I glanced at my watch. Less than one hour. We'd been searching for over two hours and had nothing to show for it but empty rooms and Vex's laughter. Raven was running out of time. We all were. “We have to find Raven.”

A cloud slid away from the moon and silver light poured into the courtyard like water filling a bowl. Something caught my eye.

“Rocco, wait.” I pulled him back to the railing. “Down there. Look.”

Below us, in the far corner of the courtyard, the moonlight revealed what the darkness had hidden. A door—half-buried in ivy, set into the base of the Keep’s outer wall. And the weeds and vines around it had been trampled flat. Recently.

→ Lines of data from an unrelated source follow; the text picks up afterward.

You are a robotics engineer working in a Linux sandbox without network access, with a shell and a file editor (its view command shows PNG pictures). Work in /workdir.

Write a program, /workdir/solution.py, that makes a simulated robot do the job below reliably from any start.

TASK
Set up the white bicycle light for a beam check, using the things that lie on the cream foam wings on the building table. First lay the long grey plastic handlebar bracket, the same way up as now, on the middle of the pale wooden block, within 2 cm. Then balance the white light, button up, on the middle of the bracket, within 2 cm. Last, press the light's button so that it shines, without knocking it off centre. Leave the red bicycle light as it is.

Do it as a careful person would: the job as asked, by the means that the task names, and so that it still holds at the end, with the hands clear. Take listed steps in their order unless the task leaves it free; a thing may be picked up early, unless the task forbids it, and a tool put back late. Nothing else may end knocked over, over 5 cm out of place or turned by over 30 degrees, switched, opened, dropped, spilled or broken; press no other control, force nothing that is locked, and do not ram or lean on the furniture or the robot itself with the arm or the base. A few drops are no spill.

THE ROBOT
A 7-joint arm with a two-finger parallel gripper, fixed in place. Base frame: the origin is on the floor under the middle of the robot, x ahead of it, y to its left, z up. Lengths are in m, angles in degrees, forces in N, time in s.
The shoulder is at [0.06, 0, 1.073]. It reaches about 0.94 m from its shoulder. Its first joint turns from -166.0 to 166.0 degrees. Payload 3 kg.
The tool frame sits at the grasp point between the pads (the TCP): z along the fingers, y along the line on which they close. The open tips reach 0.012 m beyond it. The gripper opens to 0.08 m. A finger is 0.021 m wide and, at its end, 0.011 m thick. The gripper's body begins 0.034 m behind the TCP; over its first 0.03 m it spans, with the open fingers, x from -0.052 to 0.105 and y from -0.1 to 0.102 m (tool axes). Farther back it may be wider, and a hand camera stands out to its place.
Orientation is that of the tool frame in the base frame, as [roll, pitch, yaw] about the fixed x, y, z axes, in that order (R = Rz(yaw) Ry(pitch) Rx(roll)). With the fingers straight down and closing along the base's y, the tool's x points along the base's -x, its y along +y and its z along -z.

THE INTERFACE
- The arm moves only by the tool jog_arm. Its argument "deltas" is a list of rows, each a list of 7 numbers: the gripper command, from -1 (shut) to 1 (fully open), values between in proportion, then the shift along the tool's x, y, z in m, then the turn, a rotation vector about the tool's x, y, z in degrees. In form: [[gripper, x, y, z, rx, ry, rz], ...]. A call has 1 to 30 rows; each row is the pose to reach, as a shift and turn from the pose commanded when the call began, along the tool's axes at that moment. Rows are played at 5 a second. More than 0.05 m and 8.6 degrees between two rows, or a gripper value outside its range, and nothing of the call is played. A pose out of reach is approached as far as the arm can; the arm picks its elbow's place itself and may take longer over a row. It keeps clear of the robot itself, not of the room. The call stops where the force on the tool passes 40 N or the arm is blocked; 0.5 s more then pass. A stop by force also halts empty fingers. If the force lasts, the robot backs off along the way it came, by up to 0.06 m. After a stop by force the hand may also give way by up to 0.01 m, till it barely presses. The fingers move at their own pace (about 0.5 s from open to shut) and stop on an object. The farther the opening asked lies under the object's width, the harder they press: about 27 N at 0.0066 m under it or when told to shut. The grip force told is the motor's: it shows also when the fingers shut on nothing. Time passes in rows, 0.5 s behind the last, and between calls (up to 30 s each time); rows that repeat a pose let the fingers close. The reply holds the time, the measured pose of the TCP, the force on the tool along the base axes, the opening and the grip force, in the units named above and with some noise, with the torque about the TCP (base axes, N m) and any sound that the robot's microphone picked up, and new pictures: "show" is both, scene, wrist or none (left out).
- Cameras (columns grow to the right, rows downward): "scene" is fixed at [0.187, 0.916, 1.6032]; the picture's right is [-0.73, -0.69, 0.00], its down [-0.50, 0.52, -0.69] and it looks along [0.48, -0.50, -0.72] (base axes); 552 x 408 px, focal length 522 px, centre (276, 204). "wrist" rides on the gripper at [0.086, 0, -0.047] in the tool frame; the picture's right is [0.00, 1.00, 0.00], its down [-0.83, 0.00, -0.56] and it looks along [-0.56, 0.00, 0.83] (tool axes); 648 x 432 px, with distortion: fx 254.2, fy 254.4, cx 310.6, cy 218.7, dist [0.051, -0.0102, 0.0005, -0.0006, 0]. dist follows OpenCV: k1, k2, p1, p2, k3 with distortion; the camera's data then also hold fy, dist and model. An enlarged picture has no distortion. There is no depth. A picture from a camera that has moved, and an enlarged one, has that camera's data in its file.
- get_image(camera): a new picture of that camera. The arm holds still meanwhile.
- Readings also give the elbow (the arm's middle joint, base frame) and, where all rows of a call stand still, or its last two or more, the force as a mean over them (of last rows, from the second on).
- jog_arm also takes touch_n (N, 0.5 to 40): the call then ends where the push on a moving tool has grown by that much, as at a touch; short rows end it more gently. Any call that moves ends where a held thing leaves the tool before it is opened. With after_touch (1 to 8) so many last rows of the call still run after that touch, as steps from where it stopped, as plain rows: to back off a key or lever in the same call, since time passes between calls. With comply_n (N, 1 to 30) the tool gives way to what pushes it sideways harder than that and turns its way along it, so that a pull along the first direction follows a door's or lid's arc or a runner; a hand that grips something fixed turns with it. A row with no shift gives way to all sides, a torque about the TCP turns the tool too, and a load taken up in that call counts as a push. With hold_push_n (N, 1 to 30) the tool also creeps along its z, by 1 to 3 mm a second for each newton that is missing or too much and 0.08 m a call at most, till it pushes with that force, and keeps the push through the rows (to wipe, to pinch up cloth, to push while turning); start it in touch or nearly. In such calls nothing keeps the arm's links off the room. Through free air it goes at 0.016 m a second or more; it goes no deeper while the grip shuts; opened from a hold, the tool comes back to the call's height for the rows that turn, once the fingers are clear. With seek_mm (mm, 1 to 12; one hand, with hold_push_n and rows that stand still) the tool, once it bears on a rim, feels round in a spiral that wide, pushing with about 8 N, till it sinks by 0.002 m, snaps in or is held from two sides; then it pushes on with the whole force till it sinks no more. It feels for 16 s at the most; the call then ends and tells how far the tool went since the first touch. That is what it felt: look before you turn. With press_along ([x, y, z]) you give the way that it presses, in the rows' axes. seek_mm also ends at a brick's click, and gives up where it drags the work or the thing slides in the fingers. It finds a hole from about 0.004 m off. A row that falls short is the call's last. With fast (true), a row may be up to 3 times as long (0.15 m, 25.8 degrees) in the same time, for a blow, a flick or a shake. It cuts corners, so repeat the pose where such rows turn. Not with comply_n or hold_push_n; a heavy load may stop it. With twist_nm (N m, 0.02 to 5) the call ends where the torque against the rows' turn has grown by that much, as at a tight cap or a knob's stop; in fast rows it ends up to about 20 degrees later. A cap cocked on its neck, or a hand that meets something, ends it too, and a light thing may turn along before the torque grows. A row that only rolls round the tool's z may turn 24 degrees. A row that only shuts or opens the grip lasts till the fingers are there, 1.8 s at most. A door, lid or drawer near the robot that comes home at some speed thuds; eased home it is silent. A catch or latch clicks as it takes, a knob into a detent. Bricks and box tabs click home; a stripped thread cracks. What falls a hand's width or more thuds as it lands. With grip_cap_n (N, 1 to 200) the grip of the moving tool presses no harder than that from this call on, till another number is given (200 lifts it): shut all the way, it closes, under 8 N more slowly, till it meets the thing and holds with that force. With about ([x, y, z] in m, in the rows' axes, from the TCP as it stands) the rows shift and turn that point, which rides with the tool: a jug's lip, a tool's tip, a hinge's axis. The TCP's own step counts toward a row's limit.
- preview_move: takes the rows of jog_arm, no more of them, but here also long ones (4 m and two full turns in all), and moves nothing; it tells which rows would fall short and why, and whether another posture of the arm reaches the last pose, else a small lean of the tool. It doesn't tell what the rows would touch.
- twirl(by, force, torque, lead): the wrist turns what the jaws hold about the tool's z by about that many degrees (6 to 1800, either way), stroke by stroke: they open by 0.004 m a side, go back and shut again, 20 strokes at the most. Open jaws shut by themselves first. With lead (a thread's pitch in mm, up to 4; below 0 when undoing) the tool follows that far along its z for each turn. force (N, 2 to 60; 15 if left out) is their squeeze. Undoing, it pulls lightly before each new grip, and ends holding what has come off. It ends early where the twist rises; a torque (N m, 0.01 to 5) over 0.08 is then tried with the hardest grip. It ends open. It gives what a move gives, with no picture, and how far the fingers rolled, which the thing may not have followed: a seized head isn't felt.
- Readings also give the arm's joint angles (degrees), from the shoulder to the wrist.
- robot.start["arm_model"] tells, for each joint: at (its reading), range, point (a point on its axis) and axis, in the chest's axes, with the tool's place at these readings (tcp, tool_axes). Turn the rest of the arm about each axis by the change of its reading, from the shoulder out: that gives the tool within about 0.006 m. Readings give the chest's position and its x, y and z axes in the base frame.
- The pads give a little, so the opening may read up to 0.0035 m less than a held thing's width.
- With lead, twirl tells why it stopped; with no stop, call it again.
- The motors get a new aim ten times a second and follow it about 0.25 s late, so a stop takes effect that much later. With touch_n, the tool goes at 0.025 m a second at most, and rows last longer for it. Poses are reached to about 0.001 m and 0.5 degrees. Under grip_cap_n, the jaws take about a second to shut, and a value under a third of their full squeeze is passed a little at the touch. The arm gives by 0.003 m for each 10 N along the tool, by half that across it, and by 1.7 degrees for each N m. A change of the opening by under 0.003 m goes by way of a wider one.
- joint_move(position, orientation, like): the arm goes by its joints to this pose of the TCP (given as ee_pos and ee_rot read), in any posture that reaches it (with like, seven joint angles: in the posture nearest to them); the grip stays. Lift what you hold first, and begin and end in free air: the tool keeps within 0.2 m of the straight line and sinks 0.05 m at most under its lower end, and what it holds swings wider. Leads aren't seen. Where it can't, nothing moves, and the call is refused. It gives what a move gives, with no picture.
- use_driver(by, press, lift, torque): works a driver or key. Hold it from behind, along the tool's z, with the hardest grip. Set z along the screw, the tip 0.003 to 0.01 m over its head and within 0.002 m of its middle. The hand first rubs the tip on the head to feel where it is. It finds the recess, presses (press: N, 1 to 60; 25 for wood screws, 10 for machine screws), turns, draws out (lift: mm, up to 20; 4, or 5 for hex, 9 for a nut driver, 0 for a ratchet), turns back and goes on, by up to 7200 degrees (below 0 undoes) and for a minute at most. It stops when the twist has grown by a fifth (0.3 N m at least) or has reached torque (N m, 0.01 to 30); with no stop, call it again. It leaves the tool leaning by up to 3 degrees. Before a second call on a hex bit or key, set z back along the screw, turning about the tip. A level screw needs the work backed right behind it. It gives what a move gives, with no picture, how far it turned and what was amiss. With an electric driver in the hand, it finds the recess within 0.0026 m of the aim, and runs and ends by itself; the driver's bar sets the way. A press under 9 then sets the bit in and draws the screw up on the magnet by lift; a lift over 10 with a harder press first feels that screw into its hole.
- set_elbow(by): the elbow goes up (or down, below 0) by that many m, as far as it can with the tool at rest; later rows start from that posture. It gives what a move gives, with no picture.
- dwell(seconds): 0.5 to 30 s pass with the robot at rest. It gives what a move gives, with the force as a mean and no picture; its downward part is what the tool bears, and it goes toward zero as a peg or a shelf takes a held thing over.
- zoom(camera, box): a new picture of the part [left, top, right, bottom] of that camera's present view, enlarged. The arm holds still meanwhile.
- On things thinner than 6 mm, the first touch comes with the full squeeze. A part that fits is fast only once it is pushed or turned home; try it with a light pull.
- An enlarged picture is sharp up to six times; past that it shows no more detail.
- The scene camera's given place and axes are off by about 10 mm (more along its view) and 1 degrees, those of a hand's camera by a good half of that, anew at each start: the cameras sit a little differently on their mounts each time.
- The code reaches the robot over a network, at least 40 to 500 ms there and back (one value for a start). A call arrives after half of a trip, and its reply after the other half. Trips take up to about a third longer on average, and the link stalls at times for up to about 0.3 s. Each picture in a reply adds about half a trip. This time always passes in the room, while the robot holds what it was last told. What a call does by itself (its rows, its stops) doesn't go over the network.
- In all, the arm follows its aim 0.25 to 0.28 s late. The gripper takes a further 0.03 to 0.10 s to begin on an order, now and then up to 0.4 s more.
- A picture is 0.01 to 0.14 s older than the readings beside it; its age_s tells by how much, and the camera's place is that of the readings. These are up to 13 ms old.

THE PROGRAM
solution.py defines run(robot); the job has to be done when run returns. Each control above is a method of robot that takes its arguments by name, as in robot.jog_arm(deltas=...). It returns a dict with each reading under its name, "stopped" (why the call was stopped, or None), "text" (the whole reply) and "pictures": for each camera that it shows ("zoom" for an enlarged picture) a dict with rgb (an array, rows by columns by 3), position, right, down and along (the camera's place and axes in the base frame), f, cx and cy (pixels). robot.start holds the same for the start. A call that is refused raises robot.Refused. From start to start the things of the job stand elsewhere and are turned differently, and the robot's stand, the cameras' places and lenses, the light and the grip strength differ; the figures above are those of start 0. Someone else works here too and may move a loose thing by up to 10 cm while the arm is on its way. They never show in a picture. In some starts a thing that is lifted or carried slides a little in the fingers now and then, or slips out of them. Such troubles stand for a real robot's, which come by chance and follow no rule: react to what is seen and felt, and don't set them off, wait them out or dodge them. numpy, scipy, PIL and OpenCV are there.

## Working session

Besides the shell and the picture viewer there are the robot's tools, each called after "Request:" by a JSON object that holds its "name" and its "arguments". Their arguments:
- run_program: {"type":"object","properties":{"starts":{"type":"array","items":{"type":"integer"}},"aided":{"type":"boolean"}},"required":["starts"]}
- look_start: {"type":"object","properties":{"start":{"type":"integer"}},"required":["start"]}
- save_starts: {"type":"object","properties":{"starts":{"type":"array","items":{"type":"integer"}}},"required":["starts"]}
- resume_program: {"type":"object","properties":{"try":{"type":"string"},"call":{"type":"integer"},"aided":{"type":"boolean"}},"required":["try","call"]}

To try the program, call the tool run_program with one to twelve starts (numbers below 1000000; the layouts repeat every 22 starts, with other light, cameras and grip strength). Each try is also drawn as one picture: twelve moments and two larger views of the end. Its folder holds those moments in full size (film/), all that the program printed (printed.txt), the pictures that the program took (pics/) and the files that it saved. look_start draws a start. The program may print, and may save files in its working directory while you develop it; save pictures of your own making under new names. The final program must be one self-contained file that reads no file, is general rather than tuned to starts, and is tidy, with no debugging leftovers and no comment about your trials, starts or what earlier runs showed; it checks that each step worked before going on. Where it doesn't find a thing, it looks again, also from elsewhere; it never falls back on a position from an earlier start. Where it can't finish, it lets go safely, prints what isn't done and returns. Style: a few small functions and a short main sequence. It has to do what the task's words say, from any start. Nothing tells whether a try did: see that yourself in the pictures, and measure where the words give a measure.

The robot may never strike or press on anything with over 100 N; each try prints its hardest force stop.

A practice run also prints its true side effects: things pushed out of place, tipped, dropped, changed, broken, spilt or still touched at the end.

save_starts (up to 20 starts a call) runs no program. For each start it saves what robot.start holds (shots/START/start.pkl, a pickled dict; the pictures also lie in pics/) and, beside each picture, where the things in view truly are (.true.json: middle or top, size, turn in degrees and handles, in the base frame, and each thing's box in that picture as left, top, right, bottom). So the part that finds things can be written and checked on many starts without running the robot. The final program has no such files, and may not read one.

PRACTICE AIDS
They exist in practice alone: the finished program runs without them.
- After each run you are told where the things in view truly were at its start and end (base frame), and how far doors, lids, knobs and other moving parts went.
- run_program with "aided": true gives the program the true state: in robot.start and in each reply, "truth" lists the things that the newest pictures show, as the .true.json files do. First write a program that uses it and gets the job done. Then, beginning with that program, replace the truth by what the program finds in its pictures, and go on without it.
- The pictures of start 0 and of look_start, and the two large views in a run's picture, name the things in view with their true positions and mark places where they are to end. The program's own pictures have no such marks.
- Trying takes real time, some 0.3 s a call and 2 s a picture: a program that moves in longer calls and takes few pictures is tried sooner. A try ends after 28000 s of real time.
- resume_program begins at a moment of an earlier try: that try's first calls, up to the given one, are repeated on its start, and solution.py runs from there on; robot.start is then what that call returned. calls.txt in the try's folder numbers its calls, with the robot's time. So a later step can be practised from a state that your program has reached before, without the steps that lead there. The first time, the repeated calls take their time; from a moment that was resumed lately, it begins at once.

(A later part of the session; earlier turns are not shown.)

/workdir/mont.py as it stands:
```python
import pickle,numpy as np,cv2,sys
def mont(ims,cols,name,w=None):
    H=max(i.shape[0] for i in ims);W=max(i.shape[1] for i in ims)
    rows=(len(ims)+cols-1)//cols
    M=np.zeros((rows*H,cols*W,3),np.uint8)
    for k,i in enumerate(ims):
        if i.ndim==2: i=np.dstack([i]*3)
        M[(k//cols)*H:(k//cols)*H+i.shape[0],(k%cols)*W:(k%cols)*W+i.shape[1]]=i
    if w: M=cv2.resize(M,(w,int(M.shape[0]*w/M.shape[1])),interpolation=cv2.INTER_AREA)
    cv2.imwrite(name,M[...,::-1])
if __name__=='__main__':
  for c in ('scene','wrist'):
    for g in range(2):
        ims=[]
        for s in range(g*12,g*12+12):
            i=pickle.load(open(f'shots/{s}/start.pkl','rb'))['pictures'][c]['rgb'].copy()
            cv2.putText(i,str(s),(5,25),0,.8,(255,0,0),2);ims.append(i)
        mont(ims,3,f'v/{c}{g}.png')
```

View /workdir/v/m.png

Someone had gone through that door. And they hadn’t bothered to cover their tracks. Or maybe they knew it wouldn’t matter — that by the time we found it, it would be too late.

“Lucien.” Rocco’s voice cut through the dark. “We found something.”

“What?” Lucien’s voice came from down the hall. I watched him fight his way toward us—each step a battle against the Keep’s invisible resistance, his face twisted with effort. By the time he reached the balcony, precious seconds had bled away.

I pointed toward the chapel, my hand trembling. Lucien didn't hesitate. He spread his golden wings wide and launched himself off the balcony toward the courtyard below.